Reputation: 1
Assuming a Markov Chain of $M$ states, and assuming starting from state $X_0$, I was wondering if there is a method to calculate the probability of visiting state $X_k$ at least once during first n steps. Any help would be greatly appreciated!
I don't think there is a closed form expression for this, but I hope I am wrong. So far I was trying to estimate it using simulations.
Upvotes: 0
Views: 117
Reputation: 166
These probabilities can be estimated using the following algorithm:
Initialise counter = 0
For N iterations (with N large):
Estimate desired probability by counter / N (i.e., the proportion of the simulated realisations for which state k was visited)

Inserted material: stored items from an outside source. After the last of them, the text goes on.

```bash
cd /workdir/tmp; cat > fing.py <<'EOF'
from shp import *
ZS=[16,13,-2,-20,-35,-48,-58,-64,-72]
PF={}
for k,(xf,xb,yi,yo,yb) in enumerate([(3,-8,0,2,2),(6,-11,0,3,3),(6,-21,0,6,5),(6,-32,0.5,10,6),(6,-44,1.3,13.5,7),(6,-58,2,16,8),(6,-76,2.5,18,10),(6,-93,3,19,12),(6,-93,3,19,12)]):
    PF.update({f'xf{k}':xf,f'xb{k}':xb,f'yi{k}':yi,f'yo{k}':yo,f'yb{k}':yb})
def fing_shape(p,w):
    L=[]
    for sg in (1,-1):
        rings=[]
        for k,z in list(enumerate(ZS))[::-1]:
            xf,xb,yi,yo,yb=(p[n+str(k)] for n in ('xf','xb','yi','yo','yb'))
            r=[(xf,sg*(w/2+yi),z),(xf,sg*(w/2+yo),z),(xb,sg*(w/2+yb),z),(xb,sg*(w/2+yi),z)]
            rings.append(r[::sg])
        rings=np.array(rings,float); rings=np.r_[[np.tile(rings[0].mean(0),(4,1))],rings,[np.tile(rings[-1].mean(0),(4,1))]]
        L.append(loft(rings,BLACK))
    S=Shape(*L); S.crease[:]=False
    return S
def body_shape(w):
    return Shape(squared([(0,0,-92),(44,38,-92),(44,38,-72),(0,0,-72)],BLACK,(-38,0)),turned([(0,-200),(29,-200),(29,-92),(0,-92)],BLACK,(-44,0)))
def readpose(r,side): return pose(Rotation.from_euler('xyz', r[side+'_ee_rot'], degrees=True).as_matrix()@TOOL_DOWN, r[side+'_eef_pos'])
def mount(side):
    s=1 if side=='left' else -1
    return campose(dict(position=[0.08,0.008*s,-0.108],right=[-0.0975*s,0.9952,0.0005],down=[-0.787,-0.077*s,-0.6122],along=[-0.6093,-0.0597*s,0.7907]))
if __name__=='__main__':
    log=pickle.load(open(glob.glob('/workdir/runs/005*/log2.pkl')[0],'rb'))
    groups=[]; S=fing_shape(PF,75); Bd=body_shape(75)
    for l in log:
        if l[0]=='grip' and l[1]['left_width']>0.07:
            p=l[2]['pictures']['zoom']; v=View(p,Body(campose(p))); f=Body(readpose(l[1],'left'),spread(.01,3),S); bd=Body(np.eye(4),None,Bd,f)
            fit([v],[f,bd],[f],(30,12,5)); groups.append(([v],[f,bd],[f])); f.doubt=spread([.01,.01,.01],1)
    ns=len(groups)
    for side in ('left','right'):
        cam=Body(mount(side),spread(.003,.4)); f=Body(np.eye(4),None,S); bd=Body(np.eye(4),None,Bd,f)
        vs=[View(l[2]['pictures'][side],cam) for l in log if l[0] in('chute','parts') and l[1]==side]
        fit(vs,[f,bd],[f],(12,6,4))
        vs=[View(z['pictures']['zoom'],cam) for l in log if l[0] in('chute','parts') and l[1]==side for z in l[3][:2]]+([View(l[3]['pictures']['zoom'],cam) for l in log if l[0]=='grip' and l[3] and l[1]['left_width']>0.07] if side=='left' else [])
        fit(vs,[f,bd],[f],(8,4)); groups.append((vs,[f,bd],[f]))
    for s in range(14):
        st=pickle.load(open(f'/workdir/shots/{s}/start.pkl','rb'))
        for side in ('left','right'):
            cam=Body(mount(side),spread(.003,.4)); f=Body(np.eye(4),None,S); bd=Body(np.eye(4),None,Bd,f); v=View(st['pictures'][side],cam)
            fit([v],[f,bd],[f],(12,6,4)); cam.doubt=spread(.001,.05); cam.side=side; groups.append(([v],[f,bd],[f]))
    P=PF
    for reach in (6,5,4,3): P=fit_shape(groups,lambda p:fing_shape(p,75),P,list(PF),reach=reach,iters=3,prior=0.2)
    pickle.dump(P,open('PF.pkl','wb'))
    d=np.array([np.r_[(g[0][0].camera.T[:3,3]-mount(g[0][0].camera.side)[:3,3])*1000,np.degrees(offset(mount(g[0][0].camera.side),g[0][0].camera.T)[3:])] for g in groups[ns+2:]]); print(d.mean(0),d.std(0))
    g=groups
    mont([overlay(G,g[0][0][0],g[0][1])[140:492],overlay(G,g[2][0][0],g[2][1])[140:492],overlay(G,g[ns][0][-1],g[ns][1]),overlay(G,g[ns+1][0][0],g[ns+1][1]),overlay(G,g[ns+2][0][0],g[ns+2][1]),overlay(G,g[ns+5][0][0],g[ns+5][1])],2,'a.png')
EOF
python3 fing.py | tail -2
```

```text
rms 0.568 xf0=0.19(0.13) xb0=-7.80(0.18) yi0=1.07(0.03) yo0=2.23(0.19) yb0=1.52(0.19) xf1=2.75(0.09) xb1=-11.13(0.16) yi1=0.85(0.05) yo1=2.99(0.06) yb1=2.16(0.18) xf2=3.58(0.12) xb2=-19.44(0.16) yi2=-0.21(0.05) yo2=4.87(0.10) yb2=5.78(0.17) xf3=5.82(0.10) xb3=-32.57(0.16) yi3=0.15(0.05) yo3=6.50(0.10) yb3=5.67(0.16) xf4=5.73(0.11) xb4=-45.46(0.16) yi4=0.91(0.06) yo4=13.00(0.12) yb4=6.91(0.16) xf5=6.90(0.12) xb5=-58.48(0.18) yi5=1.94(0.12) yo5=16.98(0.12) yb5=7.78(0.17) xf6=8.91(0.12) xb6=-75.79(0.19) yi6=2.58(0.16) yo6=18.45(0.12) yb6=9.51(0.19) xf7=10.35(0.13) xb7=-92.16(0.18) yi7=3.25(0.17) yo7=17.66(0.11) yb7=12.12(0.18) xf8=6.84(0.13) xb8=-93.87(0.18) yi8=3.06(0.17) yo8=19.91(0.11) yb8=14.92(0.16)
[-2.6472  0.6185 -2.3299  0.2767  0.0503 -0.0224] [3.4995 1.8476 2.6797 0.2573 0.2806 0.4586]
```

I'm including R code to do this below, for a 5-state Markov chain with a transition probability matrix that I chose. In the code, I'm keeping track of the "counters" for all states.
# Number of states
M <- 5
# Transition probability matrix
tpm <- matrix(c(0.5, 0.1, 0.1, 0, 0,
0 , 0, 0.5, 0.2, 0.3,
0 , 0.1, 0.9, 0, 0,
0.1, 0.2, 0, 0.3, 0.5,
0 , 0, 0, 0.2, 0.8),
nrow = M, byrow = TRUE)
# Length of realisation
n <- 10
# Initial state
X0 <- 2
# Iterate over many simulations
n_rep <- 1e4
counts <- rep(0, M)
for(rep in 1:n_rep) {
# Simulate Markov chain
X <- rep(X0, n)
for(i in 2:n) {
X[i] <- sample(1:M, size = 1, prob = tpm[X[i-1],])
}
# Check which states have been visited
visited_states <- unique(X)
counts[visited_states] <- counts[visited_states] + 1
}
# Proportion of simulations where each state was visited
prop <- counts / n_rep
In this example, we find:
> prop
[1] 0.0880 1.0000 0.6064 0.5470 0.5817
For example, there is approximately a probability 0.088 of visiting state 1 if we start from state 2 (variable X0
) and run the chain for 10 steps (variable n
). As expected, the probability of visiting state 2 is 1, because that's where we start.